If I desire to flourish in soul, I must not hoard up my stores, but must distribute to the poor. To be close and stingy is the world's way to prosperity, but not God's (see ver. 24). Faith's way of gaining is giving. I must try this again and again; and I may expect that as much of prosperity as will be good for me will come to me as a gracious reward for a liberal course of action. Of course, I may not be sure of growing rich. I shall be fat, but not too fat. Too great riches might make me as unwieldy as corpulent persons usually are, and cause me the dyspepsia of worldliness, and perhaps bring on a fatty degeneration of the heart. No, if I am fat enough to be healthy, I may well be satisfied; and if the Lord grants me a competence, I may be thoroughly content. But there is a mental and spiritual fatness which I would greatly covet; and these come as the result of generous thoughts towards my God, His Church, and my fellow-men.

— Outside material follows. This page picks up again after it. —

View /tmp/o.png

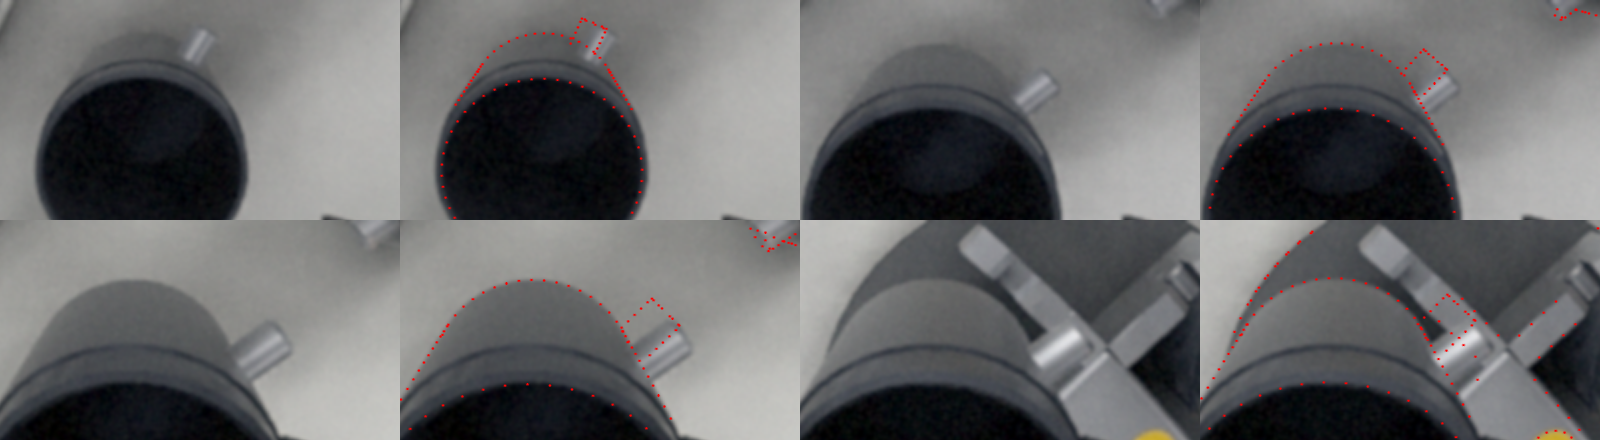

Let me not stint, lest I starve my heart. Let me be bountiful and liberal; for so shall I be like my Lord. He gave Himself for me: shall I grudge Him anything?

( C. H. Spurgeon.)

If I carefully consider others, God will consider me; and in some way or other He will recompense me. Let me consider the poor, and the Lord will consider me. Let me look after little children, and the Lord will treat me as His child. Let me feed His flock, and He will feed me. Let me water His garden, and He will make a watered garden of my soul. This is the Lord's own promise; be it mine to fulfil the condition, and then to expect its fulfilment. I may care about myself till I grow morbid; I may watch over my own feelings till I feel nothing; and I may lament my own weakness till I grow almost too weak to lament. It will be far more profitable for me to become unselfish, and out of love to my Lord Jesus begin to care for the souls of those around me. My tank is getting very low; no fresh rain comes to fill it; what shall I do? I will pull up the plug, and let its contents run out to water the withering plants around me. What do I see? My cistern seems to fill as it flows. A secret spring is at work. While all was stagnant, the fresh spring was sealed; but as my stock flows out to water others, the Lord thinketh upon me. Hallelujah!